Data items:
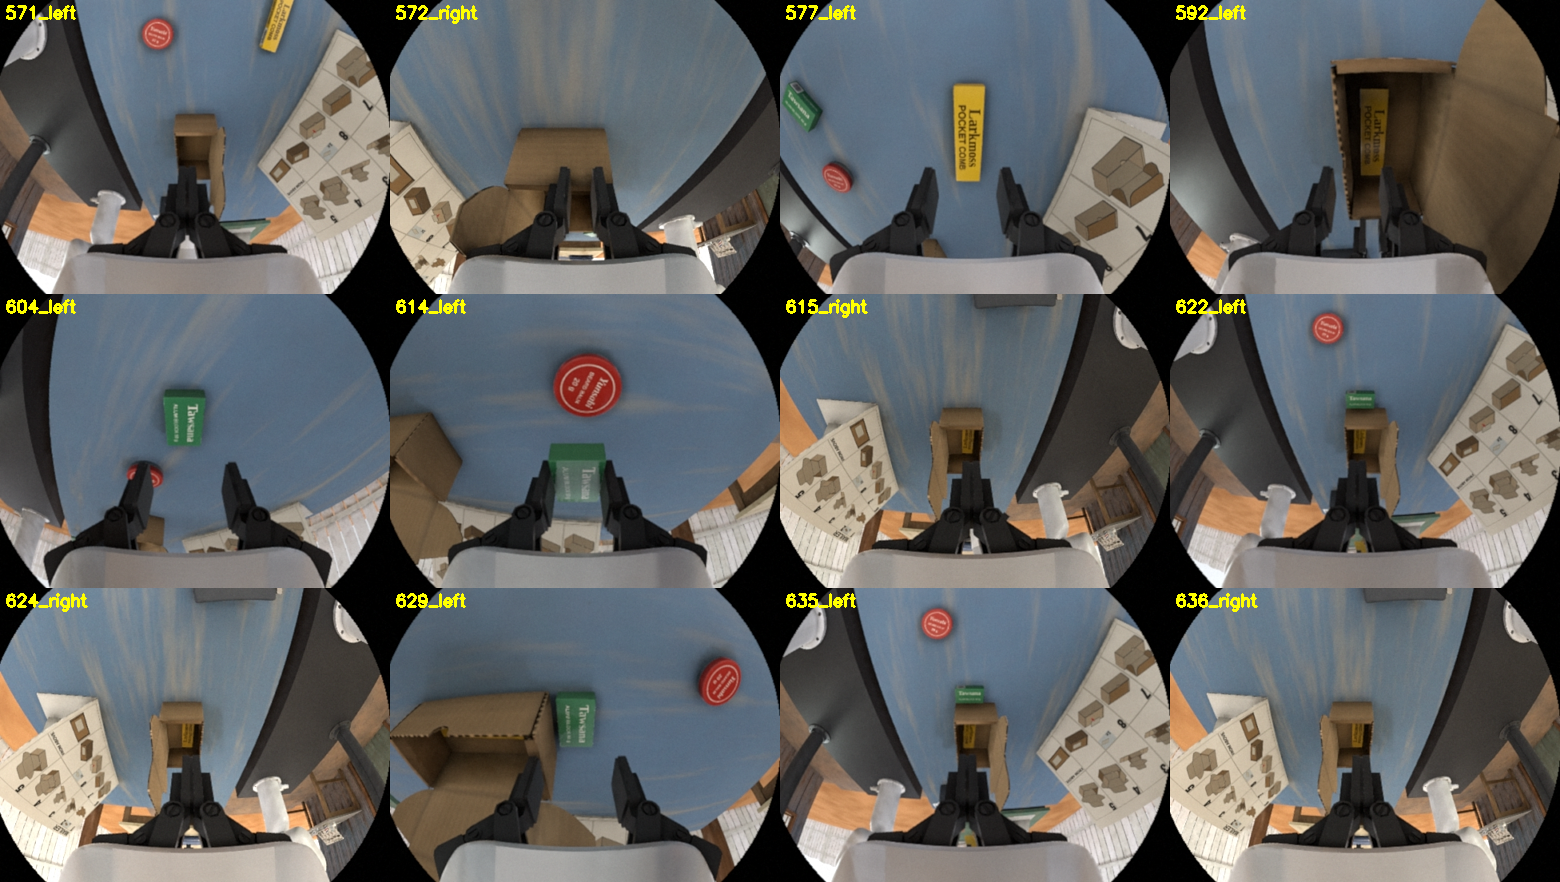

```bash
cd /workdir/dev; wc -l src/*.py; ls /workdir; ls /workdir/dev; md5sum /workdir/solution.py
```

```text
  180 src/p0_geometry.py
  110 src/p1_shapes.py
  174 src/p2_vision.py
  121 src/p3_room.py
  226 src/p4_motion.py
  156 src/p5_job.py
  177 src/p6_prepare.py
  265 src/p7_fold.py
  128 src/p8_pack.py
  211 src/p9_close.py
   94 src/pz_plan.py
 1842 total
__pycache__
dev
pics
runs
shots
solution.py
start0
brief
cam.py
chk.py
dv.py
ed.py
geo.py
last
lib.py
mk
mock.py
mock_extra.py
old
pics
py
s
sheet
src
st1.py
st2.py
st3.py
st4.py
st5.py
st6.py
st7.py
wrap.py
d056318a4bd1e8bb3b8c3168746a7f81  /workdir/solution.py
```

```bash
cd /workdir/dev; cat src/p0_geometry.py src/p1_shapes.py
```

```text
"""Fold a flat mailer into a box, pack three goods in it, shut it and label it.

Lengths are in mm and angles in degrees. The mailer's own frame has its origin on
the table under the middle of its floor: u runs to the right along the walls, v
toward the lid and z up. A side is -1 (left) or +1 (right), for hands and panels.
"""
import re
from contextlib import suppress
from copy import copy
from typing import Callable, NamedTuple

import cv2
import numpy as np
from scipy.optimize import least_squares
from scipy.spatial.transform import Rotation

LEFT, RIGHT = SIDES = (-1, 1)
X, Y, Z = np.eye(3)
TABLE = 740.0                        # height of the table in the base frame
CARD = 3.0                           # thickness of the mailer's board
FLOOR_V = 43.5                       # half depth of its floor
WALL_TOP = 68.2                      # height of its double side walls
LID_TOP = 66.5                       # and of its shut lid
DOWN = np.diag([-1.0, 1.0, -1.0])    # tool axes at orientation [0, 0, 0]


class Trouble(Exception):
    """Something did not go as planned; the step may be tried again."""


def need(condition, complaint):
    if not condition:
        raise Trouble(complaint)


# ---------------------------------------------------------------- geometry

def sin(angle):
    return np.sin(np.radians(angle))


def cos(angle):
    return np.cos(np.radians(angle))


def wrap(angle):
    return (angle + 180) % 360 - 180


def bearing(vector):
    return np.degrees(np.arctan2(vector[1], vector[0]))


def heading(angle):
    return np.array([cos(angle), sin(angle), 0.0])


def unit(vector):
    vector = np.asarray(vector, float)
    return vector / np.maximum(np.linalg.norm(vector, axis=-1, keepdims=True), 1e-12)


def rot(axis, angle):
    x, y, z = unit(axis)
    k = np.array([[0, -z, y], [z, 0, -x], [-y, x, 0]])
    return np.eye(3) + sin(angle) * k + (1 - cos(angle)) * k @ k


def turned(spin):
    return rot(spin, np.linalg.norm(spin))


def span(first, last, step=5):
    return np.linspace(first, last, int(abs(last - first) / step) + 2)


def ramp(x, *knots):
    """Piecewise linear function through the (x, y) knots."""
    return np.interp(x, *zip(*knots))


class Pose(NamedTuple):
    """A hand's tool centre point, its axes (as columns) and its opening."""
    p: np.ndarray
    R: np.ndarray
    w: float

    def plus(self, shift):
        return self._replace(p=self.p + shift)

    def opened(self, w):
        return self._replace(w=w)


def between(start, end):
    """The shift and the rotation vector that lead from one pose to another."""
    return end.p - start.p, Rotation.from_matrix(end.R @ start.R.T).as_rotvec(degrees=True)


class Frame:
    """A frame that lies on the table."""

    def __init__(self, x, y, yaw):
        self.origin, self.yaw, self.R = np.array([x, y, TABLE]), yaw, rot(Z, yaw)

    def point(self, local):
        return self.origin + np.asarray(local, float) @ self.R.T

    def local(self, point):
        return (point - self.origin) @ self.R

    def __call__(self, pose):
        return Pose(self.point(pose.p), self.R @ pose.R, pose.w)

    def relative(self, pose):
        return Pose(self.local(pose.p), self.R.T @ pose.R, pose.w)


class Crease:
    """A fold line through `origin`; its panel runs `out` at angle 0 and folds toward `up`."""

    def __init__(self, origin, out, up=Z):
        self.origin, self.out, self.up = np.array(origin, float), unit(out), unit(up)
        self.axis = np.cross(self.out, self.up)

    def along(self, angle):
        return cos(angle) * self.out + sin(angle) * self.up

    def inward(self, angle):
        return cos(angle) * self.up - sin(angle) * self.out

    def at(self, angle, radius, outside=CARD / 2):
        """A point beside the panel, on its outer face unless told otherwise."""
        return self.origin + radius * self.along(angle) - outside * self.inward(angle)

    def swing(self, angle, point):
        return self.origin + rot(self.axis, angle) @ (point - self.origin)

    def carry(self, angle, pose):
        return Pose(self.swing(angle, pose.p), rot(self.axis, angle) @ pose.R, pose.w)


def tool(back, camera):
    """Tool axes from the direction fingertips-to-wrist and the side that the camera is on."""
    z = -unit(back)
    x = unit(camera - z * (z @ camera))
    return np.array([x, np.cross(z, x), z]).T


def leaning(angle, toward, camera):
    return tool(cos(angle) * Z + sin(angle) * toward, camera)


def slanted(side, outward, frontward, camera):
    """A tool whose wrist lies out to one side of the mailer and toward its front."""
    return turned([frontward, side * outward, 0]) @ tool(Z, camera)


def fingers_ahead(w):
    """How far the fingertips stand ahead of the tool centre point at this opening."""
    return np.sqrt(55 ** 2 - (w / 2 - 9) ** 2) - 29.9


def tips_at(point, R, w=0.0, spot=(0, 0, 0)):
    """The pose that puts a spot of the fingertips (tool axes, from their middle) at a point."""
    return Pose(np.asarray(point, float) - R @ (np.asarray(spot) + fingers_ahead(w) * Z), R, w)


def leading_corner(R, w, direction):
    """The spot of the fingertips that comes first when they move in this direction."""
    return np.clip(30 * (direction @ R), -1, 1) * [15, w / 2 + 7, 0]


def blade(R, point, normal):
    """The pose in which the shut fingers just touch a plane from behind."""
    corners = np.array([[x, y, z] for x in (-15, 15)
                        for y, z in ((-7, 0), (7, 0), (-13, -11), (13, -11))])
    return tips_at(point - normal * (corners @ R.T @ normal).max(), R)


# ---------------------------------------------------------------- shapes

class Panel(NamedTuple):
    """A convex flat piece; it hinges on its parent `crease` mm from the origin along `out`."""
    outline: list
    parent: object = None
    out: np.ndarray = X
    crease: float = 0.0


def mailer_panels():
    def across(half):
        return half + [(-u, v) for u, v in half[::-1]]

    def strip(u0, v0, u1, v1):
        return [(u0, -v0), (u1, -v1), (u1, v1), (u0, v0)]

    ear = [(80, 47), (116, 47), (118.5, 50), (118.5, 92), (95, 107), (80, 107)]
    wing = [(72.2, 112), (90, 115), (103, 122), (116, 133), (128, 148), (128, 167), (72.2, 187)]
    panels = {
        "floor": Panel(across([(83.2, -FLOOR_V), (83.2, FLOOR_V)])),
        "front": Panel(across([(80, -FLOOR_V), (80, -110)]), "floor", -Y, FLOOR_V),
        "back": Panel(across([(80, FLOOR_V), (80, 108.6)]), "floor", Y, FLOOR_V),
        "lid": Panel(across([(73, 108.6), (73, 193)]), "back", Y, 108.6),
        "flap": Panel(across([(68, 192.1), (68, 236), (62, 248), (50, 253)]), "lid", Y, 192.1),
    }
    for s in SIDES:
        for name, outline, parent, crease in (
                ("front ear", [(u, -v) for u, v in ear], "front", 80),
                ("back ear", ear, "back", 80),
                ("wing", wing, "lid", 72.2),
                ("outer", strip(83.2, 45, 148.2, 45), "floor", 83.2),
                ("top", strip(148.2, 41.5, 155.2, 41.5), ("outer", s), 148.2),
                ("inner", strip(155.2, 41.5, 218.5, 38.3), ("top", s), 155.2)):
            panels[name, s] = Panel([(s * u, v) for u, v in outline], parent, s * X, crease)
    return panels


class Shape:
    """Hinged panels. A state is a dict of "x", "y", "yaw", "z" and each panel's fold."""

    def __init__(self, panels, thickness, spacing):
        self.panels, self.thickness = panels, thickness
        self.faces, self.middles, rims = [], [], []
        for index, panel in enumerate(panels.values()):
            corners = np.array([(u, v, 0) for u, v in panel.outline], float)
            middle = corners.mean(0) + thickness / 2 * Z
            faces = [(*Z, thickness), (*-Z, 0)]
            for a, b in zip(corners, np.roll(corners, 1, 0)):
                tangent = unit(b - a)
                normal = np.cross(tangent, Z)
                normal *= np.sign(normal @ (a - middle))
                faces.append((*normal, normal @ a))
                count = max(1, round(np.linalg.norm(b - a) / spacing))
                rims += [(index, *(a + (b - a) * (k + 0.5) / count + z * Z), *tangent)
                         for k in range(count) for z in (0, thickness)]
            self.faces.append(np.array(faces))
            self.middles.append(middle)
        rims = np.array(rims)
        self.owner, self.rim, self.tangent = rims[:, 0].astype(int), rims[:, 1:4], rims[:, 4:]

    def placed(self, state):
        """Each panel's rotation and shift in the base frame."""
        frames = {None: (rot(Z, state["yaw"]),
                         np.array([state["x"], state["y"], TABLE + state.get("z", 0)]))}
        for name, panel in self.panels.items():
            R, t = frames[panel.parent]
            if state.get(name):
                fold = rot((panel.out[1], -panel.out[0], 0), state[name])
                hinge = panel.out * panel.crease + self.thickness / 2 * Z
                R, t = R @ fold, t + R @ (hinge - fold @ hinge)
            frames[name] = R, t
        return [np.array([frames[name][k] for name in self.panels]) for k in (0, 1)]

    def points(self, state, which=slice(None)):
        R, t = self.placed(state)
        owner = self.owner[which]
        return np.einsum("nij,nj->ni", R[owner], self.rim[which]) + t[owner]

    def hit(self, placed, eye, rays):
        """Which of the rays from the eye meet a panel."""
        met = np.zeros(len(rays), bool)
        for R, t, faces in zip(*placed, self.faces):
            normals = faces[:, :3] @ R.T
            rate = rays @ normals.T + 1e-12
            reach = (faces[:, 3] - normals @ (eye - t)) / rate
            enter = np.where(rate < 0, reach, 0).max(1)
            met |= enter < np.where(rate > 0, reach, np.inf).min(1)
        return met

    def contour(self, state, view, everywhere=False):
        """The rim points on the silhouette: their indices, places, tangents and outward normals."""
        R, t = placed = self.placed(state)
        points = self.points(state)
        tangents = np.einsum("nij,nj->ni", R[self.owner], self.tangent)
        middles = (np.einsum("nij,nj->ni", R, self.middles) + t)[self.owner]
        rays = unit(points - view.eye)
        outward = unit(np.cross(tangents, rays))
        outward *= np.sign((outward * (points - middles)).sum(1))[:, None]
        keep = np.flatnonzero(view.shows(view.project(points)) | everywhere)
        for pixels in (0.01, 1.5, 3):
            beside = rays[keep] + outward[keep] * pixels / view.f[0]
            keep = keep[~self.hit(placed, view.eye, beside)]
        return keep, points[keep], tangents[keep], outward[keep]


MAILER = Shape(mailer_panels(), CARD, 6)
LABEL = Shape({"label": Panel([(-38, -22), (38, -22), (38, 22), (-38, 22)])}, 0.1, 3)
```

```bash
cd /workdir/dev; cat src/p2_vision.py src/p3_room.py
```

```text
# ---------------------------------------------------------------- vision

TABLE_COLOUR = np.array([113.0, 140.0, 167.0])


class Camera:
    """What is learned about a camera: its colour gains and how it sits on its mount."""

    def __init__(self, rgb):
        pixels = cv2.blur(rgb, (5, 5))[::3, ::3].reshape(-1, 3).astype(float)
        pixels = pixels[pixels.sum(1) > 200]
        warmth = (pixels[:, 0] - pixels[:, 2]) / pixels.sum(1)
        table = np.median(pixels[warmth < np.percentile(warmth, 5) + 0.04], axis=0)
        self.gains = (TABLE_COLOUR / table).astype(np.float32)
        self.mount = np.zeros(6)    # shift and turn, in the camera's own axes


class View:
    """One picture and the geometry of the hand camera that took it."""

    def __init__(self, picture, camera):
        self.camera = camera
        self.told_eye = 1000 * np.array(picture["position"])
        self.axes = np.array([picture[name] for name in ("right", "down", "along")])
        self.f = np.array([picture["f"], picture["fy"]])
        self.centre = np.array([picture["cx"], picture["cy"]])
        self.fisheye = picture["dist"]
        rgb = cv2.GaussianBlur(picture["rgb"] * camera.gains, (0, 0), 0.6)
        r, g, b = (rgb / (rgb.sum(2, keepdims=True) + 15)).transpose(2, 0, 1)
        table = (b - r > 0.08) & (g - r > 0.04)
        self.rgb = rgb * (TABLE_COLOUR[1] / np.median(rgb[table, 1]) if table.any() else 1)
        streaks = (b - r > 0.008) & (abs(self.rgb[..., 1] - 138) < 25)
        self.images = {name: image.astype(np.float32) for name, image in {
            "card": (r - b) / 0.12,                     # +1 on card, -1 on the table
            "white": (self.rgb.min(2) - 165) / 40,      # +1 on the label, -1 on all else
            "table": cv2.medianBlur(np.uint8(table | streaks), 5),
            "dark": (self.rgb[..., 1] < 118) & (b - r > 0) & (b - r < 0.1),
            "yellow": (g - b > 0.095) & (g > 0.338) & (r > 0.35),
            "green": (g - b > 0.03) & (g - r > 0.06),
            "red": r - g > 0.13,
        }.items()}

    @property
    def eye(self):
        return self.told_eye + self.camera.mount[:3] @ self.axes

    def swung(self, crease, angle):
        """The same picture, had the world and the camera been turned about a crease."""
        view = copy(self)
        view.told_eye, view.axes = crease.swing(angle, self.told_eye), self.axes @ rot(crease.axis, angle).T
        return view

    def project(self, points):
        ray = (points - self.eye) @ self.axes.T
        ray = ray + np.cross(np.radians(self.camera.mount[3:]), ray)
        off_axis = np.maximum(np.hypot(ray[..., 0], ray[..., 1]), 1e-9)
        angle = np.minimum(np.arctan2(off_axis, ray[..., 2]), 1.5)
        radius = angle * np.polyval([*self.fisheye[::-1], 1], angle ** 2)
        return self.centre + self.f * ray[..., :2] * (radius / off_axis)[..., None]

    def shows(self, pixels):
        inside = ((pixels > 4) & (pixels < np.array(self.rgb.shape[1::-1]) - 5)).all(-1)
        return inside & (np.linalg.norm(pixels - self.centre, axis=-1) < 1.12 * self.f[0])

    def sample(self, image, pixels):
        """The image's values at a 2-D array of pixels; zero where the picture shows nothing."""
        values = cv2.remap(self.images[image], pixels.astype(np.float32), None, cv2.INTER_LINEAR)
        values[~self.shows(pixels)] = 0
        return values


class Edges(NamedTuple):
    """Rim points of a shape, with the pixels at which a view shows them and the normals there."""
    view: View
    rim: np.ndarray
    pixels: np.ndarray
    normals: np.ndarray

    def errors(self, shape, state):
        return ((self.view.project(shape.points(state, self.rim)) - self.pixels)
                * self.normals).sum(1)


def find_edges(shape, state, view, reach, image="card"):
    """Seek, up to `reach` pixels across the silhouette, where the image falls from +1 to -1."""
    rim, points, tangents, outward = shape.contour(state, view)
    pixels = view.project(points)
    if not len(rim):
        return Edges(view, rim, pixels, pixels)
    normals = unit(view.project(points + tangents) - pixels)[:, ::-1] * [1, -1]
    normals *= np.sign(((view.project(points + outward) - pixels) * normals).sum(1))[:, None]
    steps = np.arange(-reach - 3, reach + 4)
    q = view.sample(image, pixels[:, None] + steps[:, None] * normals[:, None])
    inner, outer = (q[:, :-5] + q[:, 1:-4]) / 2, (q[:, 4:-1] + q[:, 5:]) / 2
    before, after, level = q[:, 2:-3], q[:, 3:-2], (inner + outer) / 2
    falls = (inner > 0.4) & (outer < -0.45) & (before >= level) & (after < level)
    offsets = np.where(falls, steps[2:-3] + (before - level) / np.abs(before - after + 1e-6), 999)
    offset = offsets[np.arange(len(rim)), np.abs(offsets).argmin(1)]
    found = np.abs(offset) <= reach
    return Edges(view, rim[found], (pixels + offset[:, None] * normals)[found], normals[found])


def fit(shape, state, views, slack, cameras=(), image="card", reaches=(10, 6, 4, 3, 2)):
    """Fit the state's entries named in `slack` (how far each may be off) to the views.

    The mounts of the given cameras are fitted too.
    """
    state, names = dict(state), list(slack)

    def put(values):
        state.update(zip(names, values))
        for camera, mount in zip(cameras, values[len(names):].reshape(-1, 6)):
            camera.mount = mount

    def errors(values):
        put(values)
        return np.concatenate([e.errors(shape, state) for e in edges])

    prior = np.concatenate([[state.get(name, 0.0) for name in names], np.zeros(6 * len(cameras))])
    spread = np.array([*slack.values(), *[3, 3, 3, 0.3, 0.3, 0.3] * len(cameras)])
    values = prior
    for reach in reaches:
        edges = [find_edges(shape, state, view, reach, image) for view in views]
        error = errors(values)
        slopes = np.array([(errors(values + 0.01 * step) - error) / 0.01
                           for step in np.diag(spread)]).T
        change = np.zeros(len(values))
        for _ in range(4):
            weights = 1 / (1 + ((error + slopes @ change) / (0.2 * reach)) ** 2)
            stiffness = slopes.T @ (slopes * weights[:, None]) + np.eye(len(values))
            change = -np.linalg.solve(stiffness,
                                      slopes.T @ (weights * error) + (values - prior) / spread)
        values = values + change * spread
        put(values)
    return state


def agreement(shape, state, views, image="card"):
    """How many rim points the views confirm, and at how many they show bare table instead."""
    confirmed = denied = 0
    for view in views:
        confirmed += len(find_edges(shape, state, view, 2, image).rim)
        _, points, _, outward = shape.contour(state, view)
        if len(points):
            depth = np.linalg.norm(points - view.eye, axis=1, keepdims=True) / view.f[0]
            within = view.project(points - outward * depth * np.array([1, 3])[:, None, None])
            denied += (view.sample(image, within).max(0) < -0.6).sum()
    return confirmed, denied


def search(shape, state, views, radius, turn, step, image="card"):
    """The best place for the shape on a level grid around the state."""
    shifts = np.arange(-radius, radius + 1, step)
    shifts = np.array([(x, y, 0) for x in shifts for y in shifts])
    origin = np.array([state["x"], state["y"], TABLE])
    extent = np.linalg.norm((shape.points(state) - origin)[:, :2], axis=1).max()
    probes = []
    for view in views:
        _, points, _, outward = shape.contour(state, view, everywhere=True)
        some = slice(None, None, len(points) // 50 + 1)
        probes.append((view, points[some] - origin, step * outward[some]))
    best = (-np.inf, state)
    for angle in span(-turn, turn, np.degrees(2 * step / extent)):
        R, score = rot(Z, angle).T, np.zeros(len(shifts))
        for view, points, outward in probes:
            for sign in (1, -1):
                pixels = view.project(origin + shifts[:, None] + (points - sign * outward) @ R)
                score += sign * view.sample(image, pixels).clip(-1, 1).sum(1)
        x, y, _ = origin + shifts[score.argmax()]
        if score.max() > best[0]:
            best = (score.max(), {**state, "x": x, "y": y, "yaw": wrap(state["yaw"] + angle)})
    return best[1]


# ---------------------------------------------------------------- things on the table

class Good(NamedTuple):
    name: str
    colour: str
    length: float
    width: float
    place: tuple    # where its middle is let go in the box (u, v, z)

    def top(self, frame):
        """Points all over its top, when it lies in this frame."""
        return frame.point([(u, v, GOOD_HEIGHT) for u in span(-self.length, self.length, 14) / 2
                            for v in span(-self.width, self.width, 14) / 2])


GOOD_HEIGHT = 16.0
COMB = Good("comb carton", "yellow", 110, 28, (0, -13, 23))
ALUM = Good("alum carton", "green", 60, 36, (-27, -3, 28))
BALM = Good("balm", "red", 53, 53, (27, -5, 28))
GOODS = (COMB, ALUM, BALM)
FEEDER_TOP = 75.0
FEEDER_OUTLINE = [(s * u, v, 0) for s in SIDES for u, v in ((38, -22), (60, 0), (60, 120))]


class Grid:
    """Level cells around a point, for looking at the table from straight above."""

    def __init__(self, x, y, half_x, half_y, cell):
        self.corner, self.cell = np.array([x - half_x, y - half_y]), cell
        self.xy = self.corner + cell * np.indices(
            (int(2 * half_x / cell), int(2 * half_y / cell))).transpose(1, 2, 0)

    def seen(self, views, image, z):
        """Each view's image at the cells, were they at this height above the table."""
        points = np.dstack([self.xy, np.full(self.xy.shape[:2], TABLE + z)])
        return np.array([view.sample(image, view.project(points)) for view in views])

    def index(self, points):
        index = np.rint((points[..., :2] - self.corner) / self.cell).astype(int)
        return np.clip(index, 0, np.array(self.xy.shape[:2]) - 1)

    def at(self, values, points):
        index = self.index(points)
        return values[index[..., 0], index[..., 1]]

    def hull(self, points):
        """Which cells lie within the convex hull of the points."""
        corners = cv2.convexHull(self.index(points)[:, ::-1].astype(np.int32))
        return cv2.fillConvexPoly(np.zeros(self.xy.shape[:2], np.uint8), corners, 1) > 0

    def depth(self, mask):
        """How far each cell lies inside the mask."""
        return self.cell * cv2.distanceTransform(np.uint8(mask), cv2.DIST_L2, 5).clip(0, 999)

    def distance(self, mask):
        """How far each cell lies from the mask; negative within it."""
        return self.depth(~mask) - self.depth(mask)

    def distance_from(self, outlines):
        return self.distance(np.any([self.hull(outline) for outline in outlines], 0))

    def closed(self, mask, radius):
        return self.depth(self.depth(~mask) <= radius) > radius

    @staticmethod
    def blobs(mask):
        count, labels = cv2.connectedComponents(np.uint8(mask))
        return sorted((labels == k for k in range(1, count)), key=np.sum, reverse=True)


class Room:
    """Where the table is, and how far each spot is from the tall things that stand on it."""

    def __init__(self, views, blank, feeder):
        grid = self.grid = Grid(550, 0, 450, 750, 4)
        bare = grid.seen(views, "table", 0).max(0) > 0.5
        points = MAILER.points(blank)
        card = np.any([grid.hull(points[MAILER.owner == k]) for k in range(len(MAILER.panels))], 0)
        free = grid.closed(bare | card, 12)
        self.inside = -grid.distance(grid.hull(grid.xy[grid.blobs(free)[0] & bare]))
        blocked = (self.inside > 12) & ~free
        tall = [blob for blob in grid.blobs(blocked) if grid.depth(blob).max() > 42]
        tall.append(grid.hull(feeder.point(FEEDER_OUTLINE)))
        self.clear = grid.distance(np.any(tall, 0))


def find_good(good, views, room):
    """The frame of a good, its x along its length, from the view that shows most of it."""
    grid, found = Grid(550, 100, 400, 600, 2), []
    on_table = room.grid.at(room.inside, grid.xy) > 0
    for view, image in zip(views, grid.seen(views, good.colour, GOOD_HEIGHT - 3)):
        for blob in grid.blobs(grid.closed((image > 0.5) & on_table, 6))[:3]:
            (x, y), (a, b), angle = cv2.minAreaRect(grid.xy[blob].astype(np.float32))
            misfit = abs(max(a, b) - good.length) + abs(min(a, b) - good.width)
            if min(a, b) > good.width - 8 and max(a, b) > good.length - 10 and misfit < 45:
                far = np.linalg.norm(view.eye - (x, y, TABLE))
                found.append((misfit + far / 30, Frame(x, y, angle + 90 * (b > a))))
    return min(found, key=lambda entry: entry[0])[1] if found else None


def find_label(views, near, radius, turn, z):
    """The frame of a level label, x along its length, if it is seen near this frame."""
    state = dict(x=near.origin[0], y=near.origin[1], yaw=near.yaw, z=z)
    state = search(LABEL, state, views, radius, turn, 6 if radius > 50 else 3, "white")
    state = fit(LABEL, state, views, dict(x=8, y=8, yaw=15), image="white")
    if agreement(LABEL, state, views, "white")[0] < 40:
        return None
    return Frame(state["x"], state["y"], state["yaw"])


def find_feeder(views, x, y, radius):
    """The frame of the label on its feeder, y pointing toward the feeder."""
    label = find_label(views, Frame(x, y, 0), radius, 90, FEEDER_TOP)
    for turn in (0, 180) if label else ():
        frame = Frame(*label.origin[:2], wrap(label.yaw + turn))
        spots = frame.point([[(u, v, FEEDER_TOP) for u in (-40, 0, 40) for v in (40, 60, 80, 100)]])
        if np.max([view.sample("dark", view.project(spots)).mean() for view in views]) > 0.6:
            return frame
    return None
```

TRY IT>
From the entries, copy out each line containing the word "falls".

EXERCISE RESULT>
    """Seek, up to `reach` pixels across the silhouette, where the image falls from +1 to -1."""
    falls = (inner > 0.4) & (outer < -0.45) & (before >= level) & (after < level)
    offsets = np.where(falls, steps[2:-3] + (before - level) / np.abs(before - after + 1e-6), 999)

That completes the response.